Na escola, um dos idealizadores do projeto foi o professor de matemática, que
tinha por objetivo montar canteiros com formas geométricas e estender o ensino
de geometria além da sala de aula. Desse modo, seriam implantados alguns
canteiros com plantas medicinais e os demais preenchidos com as plantas
escolhidas pela escola de acordo com seu projeto inicial. Entretanto, em
novembro a liberação da área da praça pela prefeitura ainda não havia sido
realizada. As mudas já estavam preparadas para o plantio e não era mais possível
aguardar a liberação da praça, assim, foi necessário encontrar um outro
local para implantar o jardim. Diante dessa dificuldade, foi
discutida com professores e funcionários da escola a possibilidade de
implementar o jardim em outro local. Como o trabalho foi iniciado no Clube de Mães
e sua sede possui um quintal pouco aproveitado foi sugerida a implantação do
jardim neste local. No Clube de Mães são realizados encontros semanais, troca
de experiências e de conhecimentos são realizadas durante a confecção do
artesanato e a criação do jardim poderia estabelecer a troca de conhecimento
sobre plantas, fator importante para que este conhecimento não se perca.
Com a implementação do jardim no Clube de Mães não foi possível o
envolvimento direto dos alunos no plantio das mudas em razão do pouco tempo que
tivemos para a realização dessa tarefa. Os alunos participaram apenas da
inauguração do jardim, através de uma dinâmica planejada para esse dia. Essa
atividade requeria do aluno a identificação da planta estudada na sua sala de
aula: os alunos foram convidados a encontrar as plantas no jardim para fixar
placas em formato de margaridas contendo os nomes populares. Neste mesmo dia
também foram desenvolvidas oficinas artesanais na escola, com a utilização de
sementes e materiais recicláveis, sendo confeccionados pelos alunos diversos
objetos como portas-treco, caixinhas de presente e porta retratos. O
conhecimento dos alunos sobre as plantas medicinais O primeiro questionário foi aplicado
no início dos trabalhos na escola aos alunos de 4º a 8º série com idades
entre 9 e 15 anos com o objetivo de realizar um diagnóstico sobre o
conhecimento das plantas medicinais. Os dados mostraram que 76,6% dos alunos
possuem plantas em casa, sendo que as mais citadas foram: alecrim (Rosmarinus
officinalis L.), boldo (Plectranthus barbatus), capim-cidreira (Cymbopogon
citratus), erva cidreira (Lippia alba), e hortelã (Mentha villosa
Huds). A totalidade dos alunos (100%) conhece algum tipo de planta e 64,3% já
tiveram informações sobre elas antes desta pesquisa ser desenvolvida.

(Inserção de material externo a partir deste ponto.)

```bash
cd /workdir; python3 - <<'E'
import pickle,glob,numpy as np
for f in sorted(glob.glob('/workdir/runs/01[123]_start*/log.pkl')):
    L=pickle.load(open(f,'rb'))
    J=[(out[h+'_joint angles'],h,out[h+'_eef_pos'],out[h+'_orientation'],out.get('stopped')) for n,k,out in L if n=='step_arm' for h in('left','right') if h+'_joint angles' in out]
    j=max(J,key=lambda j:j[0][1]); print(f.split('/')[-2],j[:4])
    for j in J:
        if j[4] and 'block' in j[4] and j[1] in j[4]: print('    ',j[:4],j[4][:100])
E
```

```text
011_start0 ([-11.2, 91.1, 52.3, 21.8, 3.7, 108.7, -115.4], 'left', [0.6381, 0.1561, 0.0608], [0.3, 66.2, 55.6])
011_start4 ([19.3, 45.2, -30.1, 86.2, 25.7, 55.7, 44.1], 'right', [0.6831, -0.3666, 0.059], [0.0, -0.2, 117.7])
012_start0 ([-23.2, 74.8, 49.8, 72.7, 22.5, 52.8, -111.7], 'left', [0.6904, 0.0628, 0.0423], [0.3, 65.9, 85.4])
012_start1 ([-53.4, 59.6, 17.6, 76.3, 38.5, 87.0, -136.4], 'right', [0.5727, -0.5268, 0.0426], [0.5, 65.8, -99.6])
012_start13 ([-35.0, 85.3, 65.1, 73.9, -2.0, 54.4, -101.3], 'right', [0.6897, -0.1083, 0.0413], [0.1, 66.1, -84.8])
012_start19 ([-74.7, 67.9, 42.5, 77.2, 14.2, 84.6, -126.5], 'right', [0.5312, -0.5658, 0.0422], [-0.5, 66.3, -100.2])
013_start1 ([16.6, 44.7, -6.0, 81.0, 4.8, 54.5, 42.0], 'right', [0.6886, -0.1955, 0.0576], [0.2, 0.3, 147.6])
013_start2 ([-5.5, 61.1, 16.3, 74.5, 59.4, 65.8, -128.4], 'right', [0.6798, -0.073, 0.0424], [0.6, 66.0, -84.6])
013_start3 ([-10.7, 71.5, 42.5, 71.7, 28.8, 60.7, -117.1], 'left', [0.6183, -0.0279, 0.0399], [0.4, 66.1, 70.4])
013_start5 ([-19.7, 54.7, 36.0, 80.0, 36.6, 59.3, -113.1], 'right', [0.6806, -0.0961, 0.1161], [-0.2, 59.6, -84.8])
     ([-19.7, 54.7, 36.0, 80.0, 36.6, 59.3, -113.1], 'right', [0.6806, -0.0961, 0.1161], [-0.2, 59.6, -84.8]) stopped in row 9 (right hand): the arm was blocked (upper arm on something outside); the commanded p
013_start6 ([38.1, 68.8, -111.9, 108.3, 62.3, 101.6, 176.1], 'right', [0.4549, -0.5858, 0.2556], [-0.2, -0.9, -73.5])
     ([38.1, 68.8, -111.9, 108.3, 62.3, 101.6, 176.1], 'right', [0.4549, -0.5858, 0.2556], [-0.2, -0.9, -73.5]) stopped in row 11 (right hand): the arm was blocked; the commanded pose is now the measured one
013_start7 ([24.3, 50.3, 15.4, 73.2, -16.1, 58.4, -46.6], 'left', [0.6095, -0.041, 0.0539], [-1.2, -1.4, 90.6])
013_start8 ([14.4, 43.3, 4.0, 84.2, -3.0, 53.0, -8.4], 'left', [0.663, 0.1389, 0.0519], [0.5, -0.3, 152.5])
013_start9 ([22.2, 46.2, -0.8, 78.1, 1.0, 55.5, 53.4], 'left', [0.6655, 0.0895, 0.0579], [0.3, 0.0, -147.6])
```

Salgado; Guido (2008: 15) encontrou
resultado semelhante no que se refere à categoria planta medicinal comentada
por informantes em sua pesquisa realizada em 11 quintais do distrito de Martinésia.
Em 8 dos 11 quintais foi encontrado capim-cidreira (Cymbopogon citratus),
em 4 erva cidreira (Lippia alba) e boldo (Plectranthus barbatus),
em 3 hortelã (Mentha villosa) e alecrim (Rosmarinus officinalis).
Ressaltamos que as denominações encontradas por Salgado; Guido (2008: 15)
revelam certa confusão entre o nome popular da erva-cidreira e do capim
cidreira, pois os informantes se referiram a erva cidreira (Lippia alba)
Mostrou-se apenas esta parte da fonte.